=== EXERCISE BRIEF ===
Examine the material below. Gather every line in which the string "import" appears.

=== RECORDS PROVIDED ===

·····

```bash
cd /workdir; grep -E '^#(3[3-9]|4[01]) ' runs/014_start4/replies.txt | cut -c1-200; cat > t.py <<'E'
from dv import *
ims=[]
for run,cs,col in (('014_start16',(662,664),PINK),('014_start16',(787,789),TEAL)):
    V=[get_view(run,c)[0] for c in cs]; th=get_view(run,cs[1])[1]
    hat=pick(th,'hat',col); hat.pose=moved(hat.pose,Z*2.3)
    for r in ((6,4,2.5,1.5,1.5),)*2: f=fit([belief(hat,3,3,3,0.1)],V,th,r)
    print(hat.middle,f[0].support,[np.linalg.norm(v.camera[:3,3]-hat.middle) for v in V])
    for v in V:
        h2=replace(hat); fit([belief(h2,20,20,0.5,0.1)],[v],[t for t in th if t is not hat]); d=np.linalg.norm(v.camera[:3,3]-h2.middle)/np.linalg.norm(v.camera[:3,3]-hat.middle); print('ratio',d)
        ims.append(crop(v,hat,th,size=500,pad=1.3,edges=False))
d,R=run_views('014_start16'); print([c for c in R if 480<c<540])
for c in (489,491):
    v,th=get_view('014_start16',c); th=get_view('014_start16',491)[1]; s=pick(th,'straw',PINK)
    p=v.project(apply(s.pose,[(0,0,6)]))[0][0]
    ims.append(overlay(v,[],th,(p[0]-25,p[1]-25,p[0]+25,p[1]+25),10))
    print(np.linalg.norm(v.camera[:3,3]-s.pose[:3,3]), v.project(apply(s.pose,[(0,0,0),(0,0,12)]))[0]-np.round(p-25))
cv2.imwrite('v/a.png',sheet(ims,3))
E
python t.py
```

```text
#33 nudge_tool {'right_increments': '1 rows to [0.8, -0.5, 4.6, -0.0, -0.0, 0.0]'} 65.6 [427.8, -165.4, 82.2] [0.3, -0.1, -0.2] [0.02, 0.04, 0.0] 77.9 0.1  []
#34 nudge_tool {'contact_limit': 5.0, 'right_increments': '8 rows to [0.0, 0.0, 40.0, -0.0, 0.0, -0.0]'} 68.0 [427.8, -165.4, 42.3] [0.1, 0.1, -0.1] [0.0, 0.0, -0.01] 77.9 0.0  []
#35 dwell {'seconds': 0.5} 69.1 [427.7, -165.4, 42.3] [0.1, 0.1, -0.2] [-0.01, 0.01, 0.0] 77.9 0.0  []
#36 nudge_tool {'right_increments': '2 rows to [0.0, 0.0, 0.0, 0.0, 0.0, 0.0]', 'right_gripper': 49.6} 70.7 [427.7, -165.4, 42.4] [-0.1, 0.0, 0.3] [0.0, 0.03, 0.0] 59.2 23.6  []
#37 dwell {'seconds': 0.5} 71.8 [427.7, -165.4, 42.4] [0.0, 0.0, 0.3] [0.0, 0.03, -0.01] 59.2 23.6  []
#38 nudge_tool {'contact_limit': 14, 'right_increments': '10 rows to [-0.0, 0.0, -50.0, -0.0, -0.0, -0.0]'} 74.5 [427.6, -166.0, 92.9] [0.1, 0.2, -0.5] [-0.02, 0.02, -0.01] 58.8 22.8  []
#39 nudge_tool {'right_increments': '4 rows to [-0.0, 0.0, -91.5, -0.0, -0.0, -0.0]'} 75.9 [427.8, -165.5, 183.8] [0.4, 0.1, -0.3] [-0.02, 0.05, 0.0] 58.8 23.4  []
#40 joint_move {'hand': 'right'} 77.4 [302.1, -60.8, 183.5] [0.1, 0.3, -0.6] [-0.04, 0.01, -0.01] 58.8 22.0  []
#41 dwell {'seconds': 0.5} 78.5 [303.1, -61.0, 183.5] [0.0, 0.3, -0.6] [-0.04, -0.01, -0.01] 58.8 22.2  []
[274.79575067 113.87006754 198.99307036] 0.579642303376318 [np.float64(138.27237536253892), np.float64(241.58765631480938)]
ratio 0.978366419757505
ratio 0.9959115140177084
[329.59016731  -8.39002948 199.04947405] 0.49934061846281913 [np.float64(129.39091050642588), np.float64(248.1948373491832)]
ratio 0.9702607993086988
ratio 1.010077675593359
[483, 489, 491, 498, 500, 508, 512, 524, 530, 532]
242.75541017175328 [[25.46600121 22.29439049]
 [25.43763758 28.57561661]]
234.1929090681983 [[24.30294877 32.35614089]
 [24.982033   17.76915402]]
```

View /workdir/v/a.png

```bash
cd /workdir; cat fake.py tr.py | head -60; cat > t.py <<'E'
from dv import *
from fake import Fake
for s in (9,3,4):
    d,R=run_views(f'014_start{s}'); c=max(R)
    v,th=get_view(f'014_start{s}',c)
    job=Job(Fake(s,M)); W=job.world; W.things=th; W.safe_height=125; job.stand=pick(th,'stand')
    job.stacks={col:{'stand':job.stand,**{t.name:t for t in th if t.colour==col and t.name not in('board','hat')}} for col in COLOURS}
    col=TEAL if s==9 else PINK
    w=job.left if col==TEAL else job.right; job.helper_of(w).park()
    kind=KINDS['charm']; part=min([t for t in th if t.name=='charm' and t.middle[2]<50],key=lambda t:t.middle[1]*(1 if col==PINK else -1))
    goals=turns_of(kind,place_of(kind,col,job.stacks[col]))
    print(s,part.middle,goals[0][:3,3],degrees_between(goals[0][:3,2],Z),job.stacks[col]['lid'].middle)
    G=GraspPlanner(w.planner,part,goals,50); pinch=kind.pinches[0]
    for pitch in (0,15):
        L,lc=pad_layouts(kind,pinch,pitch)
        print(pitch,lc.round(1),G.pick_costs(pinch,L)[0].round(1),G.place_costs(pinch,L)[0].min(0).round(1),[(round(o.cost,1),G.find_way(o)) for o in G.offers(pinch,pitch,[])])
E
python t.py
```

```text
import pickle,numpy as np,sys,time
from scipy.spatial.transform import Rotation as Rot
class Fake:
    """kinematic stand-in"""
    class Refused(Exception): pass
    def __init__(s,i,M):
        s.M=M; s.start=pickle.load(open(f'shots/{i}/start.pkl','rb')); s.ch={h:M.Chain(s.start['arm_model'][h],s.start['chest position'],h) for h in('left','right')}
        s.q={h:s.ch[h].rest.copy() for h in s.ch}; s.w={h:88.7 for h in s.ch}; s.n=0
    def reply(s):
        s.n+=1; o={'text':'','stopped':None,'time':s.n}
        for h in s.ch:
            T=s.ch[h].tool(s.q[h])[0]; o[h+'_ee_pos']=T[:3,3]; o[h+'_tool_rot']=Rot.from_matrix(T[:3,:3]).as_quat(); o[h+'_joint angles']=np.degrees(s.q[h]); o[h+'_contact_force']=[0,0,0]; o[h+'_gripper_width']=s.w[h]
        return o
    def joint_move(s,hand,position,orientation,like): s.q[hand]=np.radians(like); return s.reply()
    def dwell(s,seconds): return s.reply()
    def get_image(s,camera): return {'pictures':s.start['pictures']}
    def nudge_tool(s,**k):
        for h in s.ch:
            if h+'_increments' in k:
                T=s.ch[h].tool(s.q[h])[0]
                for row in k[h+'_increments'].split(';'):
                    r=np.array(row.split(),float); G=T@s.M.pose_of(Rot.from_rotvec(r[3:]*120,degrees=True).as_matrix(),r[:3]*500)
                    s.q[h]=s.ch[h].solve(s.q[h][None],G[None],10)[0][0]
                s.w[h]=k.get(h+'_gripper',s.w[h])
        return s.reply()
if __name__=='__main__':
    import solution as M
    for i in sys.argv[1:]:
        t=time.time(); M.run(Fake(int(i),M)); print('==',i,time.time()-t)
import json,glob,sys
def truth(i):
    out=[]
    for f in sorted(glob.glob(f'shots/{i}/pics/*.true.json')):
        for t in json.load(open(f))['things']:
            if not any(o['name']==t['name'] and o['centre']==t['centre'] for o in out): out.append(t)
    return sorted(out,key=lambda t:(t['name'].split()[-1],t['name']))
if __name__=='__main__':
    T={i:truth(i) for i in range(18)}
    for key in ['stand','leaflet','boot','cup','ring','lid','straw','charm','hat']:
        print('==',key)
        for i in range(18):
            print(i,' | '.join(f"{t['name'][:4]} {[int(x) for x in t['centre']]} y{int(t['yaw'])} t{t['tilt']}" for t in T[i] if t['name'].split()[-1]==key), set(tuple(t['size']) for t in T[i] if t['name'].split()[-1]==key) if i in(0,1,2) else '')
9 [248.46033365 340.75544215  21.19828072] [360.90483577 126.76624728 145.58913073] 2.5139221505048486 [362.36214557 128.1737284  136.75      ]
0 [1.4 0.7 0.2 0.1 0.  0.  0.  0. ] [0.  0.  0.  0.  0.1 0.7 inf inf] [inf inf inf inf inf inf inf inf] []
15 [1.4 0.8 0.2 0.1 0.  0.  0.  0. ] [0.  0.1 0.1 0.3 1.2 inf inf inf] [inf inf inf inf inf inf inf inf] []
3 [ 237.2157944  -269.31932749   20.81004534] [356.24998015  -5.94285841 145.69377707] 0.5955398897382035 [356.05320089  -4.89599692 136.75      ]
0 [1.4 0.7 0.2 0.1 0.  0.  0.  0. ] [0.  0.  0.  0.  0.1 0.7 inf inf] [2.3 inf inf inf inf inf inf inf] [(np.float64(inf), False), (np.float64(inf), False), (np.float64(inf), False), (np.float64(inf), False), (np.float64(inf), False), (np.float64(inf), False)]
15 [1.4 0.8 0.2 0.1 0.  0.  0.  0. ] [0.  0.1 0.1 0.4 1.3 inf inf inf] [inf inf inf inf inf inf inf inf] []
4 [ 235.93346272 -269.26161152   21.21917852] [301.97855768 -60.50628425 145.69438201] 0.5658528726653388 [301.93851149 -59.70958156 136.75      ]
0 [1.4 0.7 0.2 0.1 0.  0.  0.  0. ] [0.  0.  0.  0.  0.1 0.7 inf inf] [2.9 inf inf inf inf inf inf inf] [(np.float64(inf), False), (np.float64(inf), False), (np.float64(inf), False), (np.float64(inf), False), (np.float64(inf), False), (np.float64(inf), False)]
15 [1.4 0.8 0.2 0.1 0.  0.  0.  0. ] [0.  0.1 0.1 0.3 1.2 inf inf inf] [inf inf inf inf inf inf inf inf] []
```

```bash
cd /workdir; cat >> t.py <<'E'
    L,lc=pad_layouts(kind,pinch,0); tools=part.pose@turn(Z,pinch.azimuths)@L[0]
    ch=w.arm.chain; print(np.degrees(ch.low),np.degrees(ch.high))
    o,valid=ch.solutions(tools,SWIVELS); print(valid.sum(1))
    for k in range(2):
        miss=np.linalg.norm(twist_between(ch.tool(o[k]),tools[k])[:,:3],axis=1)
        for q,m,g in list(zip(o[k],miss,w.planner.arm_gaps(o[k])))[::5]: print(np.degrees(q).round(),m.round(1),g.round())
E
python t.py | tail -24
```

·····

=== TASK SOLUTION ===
from dv import *
from dv import *
from fake import Fake
import pickle,numpy as np,sys,time
from scipy.spatial.transform import Rotation as Rot
    import solution as M
import json,glob,sys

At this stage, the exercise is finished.